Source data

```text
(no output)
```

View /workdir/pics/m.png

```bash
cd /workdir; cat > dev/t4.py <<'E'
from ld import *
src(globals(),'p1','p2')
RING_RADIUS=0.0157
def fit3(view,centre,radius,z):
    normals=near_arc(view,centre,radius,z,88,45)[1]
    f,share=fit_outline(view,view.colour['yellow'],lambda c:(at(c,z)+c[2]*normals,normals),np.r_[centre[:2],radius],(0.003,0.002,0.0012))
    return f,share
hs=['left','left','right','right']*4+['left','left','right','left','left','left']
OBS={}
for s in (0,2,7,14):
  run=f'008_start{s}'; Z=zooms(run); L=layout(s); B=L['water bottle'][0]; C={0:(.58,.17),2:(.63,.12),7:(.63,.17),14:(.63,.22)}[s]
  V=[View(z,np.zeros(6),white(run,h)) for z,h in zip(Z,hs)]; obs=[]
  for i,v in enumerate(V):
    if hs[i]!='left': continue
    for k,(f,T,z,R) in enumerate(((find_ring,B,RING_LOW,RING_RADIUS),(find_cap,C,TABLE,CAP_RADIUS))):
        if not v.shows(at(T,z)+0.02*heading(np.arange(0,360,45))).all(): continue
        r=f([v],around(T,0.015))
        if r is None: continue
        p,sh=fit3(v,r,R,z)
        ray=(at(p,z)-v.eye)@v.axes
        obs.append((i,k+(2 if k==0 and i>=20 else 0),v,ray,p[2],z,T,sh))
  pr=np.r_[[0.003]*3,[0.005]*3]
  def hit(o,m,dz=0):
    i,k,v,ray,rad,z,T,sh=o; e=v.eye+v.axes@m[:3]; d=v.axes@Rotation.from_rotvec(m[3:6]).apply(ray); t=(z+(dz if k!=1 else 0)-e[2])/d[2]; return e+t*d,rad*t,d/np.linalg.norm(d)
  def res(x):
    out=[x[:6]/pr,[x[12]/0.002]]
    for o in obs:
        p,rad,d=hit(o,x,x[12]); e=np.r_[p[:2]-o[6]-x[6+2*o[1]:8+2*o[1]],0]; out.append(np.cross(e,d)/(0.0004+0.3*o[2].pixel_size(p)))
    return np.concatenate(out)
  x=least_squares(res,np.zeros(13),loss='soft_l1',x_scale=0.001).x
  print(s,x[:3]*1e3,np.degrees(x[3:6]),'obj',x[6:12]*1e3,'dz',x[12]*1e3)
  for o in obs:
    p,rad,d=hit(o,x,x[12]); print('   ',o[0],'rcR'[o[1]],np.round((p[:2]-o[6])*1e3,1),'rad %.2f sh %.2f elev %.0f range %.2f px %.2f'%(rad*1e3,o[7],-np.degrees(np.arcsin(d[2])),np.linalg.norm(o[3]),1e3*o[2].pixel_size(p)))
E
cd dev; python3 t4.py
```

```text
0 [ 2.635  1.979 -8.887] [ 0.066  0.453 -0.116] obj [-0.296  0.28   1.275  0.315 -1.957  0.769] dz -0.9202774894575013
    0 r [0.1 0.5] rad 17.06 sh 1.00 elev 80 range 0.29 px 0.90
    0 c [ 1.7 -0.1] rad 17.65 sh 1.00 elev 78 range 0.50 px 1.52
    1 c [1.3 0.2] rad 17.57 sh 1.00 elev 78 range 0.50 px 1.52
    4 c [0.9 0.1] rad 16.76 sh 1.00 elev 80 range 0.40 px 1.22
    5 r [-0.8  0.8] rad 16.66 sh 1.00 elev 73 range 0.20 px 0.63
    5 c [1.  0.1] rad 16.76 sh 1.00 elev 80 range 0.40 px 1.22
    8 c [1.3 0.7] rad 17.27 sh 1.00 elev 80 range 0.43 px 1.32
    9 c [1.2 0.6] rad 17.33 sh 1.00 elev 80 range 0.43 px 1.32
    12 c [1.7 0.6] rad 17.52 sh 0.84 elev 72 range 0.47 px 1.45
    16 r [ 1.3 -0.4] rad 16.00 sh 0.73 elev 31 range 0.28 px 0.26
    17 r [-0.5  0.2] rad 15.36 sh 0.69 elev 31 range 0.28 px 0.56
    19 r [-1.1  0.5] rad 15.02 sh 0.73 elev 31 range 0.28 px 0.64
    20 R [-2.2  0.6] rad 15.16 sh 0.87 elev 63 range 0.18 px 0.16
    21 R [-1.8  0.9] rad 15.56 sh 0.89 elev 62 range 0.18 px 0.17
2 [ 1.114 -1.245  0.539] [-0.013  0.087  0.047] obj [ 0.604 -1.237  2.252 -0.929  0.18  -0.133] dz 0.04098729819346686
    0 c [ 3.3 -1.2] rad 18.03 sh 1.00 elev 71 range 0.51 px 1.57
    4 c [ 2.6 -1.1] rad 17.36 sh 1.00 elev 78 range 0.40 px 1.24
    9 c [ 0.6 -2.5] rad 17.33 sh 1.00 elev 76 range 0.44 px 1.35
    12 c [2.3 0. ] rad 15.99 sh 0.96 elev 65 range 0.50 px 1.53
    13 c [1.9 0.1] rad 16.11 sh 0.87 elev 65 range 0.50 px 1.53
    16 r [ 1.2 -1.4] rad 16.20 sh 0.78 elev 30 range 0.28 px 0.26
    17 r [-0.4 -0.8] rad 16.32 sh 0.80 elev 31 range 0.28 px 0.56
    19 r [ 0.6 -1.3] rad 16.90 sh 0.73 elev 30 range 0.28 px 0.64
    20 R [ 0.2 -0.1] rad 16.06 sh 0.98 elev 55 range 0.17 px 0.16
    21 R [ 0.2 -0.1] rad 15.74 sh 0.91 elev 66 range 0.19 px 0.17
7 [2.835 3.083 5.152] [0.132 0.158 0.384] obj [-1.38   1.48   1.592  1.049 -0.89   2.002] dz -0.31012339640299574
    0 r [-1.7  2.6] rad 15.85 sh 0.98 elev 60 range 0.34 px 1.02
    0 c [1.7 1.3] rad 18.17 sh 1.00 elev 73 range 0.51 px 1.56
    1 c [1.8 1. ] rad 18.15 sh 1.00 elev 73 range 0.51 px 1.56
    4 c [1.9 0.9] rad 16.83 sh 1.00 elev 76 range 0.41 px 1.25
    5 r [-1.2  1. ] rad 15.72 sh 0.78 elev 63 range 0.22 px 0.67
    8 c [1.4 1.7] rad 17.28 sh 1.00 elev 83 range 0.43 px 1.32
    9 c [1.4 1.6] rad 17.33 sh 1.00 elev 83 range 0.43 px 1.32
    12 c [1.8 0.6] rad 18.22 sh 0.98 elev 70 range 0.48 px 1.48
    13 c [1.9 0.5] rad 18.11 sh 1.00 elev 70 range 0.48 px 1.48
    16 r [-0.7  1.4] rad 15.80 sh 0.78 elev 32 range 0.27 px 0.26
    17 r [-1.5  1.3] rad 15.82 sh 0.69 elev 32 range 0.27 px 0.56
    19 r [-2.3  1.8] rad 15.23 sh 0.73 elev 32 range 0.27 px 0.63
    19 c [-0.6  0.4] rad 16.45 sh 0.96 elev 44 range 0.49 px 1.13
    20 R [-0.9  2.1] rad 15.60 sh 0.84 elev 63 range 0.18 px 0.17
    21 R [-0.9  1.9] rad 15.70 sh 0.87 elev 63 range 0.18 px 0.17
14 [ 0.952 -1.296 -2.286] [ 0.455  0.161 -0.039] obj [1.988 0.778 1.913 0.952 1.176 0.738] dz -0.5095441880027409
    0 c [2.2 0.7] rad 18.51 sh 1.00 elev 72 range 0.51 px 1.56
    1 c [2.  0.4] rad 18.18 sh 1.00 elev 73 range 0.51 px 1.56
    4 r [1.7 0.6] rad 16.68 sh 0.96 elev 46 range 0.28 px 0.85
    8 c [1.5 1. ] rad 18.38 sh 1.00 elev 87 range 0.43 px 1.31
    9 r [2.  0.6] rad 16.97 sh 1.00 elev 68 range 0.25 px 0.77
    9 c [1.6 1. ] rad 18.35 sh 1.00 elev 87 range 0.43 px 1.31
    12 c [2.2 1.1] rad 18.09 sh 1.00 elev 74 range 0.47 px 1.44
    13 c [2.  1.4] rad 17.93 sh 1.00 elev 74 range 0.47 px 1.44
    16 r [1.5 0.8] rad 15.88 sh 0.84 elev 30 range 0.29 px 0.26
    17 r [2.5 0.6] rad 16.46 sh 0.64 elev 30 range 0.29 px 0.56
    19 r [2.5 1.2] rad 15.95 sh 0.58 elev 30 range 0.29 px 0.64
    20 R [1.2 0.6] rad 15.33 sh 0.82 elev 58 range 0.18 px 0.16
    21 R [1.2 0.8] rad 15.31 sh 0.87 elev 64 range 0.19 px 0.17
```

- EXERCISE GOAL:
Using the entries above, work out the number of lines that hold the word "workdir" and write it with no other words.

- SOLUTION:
2